In patients who underwent delivery during their ICU stay, maternal outcome deteriorated following delivery among those defined as critical compared with non-critical patients, who improved following delivery. Interventional delivery should be considered for maternal indications before patients deteriorate and require mechanical ventilation.
None.
在妊娠合并严重 COVID-19 肺炎中,一个尚未解决的关键争议是最佳分娩时机,以及分娩是改善还是恶化产妇结局。我们旨在评估因 COVID-19 入住 ICU 的孕妇和产后妇女的每一个 ICU 日的临床数据,特别关注分娩前后的天数。

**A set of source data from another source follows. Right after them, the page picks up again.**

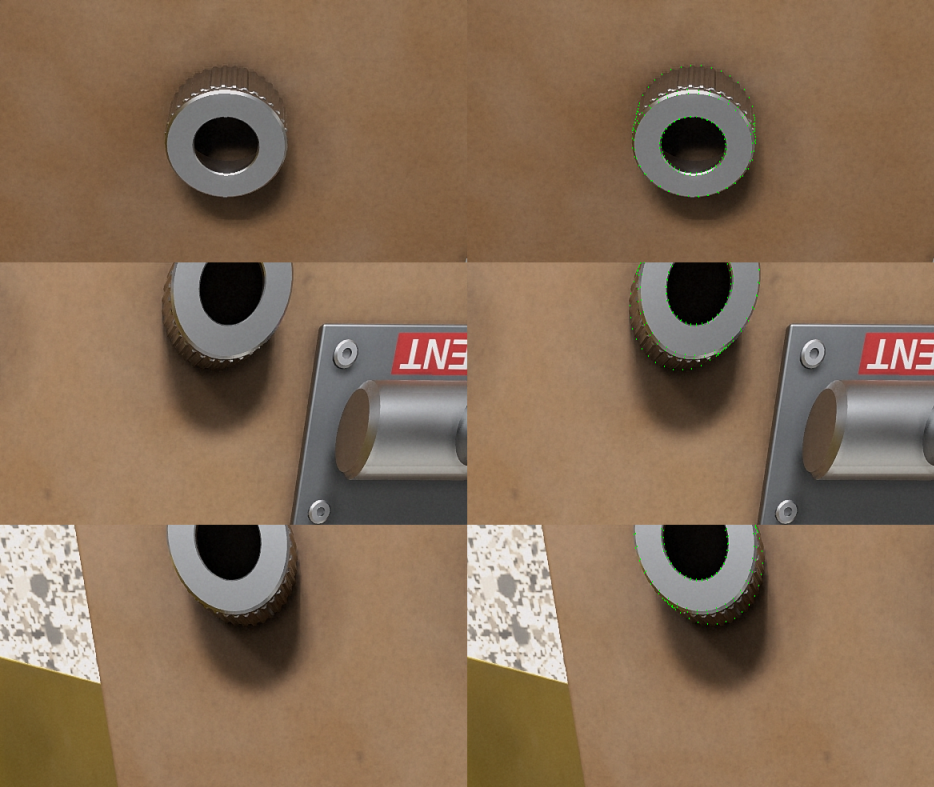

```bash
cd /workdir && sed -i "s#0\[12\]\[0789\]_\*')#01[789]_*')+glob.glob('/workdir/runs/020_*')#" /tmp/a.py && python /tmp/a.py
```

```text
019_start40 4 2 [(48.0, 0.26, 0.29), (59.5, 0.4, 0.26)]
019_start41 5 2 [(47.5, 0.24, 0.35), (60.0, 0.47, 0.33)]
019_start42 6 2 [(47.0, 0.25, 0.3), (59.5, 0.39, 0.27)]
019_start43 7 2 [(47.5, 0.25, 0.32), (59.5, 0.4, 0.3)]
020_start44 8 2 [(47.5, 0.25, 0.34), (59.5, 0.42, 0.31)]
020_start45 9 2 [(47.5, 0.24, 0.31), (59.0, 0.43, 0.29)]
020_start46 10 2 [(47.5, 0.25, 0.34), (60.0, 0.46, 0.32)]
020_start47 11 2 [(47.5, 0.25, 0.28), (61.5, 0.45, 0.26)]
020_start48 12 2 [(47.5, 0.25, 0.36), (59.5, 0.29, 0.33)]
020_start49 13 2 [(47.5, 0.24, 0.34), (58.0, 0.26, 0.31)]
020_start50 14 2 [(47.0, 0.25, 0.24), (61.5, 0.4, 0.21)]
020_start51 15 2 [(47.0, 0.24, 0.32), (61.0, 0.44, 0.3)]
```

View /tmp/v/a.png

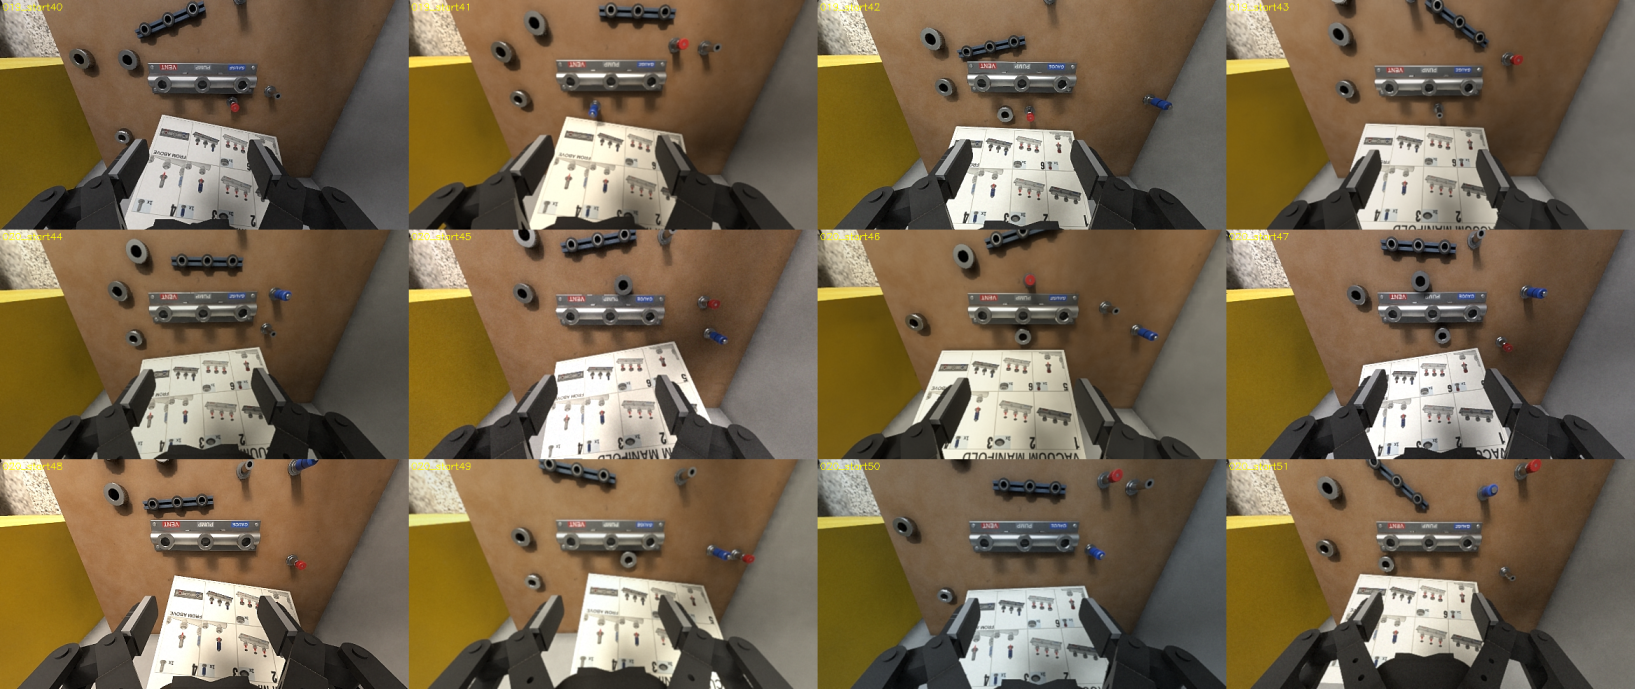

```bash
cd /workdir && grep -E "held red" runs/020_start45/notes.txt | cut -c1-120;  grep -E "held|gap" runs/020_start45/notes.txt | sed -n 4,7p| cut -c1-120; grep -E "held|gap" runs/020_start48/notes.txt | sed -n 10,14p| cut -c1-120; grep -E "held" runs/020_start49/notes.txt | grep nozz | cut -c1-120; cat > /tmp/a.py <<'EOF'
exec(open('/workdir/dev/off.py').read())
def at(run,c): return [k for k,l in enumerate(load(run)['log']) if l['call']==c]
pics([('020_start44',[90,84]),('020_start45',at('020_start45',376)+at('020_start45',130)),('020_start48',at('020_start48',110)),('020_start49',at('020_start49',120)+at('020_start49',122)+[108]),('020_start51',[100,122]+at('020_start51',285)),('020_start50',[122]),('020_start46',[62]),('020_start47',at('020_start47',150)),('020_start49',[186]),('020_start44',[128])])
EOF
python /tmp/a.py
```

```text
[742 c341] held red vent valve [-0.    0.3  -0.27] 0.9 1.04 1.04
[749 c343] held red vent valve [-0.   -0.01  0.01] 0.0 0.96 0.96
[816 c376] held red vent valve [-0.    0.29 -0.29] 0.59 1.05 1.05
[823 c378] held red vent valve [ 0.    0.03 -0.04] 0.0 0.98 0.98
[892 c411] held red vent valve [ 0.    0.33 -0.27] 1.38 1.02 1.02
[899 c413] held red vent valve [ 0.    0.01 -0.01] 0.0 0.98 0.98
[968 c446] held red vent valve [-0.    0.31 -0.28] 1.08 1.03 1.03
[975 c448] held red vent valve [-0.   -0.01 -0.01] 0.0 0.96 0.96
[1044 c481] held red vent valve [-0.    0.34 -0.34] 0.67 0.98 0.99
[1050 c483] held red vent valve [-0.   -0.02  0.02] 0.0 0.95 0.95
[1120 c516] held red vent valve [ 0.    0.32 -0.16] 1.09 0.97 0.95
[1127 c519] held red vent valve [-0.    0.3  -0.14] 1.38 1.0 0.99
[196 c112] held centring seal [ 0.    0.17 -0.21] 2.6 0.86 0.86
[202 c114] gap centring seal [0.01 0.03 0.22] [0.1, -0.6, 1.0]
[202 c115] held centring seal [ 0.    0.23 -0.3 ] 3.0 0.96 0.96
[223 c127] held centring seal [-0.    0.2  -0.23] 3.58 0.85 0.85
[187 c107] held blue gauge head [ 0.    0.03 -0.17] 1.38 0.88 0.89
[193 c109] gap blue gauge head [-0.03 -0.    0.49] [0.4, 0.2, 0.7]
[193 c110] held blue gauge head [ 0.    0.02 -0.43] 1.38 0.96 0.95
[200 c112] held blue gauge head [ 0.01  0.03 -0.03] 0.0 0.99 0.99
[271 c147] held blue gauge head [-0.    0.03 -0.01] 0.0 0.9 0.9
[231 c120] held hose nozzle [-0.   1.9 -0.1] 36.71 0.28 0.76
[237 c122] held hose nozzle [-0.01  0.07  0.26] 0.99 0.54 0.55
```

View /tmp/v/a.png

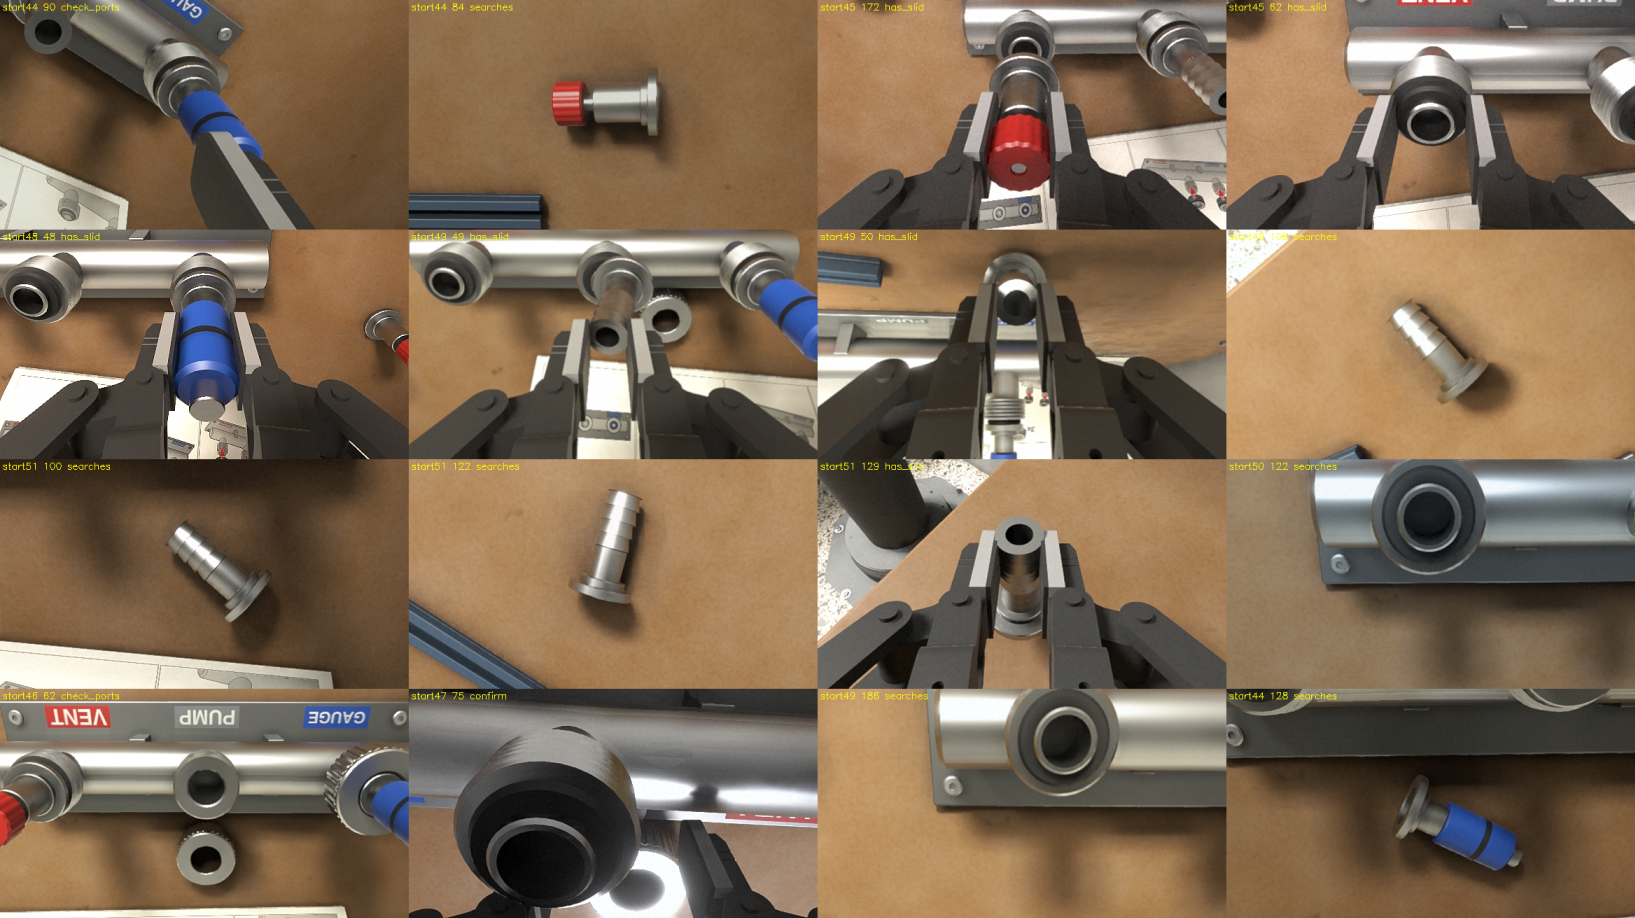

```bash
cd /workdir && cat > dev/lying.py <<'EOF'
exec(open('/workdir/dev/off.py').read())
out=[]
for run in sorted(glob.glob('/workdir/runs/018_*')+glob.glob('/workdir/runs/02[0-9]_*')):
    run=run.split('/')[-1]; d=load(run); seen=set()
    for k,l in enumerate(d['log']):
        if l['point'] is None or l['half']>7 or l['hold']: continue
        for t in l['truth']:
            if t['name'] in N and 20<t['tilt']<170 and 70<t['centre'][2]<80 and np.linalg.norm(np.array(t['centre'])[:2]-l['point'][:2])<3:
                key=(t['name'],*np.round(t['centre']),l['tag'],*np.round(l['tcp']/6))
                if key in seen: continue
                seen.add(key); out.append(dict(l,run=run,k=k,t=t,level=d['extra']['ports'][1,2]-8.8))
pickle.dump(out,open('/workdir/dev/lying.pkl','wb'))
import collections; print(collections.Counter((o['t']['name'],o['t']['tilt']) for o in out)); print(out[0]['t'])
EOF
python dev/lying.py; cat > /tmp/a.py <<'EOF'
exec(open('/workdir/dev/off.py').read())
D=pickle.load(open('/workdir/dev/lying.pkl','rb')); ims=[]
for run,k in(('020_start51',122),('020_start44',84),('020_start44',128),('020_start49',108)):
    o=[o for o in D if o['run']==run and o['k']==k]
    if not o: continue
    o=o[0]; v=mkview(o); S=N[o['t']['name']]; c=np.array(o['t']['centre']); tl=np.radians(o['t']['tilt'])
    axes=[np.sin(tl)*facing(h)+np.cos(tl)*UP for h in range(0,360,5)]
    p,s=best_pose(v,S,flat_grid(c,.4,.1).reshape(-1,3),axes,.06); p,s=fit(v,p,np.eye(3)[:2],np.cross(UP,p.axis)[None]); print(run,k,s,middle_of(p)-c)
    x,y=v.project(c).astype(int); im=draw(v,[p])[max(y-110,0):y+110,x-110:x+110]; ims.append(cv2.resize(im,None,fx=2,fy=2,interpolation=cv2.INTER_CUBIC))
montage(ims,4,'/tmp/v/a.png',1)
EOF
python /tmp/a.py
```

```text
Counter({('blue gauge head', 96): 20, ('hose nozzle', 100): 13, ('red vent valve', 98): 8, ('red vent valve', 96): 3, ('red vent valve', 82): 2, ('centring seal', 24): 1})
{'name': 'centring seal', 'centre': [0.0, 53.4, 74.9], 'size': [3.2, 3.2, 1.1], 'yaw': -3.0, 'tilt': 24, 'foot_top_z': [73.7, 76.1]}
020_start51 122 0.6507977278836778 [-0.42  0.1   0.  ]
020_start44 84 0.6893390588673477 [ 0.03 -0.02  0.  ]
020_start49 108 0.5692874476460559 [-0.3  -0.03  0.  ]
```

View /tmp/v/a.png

在这项多中心、全国性、前瞻性和回顾性队列研究中,我们评估了以色列所有因严重 COVID-19 肺炎入住 ICU 的孕妇,从妊娠第 13 周至产后第 1 周。我们排除了 ICU 入院与严重 COVID-19 肺炎无关的孕妇。我们评估了母婴结局以及纵向临床和实验室 ICU 数据。主要整体结局是产妇结局(以下情况最糟:无有创正压通气[IPPV]、使用 IPPV、使用体外膜氧合[ECMO]或死亡)。主要纵向结局是序贯器官衰竭评估(SOFA)评分,次要纵向结局是新型 PORCH(呼气末正压[PEEP]、氧合、呼吸支持、胸部 X 线、血流动力学支持)评分。患者分为四组:无分娩(入院时妊娠且 ICU 期间无分娩)、产后(ICU 入院≥1 天后分娩)、分娩危急(入院时妊娠且分娩时接受或有高危需要 IPPV)或分娩非危急(入院时妊娠且分娩时病情不危急)。
从 2020 年 2 月 1 日至 2022 年 1 月 31 日,分析了 84 名患者:34 名无分娩组、4 名产后组、32 名分娩危急组和 14 名分娩非危急组。分娩危急组和产后组的结局比其他组差:32 名分娩危急组患者中有 26 名(81%)需要 IPPV;4 名产后组患者均需要 IPPV;12 名(38%)和 3 名(75%)患者需要 ECMO,分别有 1 名(3%)和 2 名(50%)患者死亡。分娩非危急组和无分娩组的结局明显好于其他组:34 名患者中有 6 名(18%)和 14 名患者中有 2 名(14%)需要 IPPV;没有患者需要 ECMO 或死亡。氧饱和度(SpO)、SpO 与吸入氧分数(FiO)比值(S/F 比值)、动脉氧分压与 FiO 比值(P/F 比值)、ROX 指数(S/F 比值除以呼吸频率)以及 SOFA 和 PORCH 评分均对不良母婴结局有高度预测性(p<0·0001)。分娩危急组在分娩当天恶化,整个 ICU 期间持续恶化,且恢复时间更长(ICU 持续时间,Mantel-Cox p<0·0001),而分娩非危急组在分娩后迅速改善。分娩日是 PORCH(p<0·0001)但不是 SOFA(p=0·09)评分的显著协变量。
在 ICU 住院期间分娩的患者中,与非危急患者相比,危急患者的产妇结局在分娩后恶化,而后者在分娩后改善。在患者恶化并需要机械通气之前,应考虑因母体指征进行干预性分娩。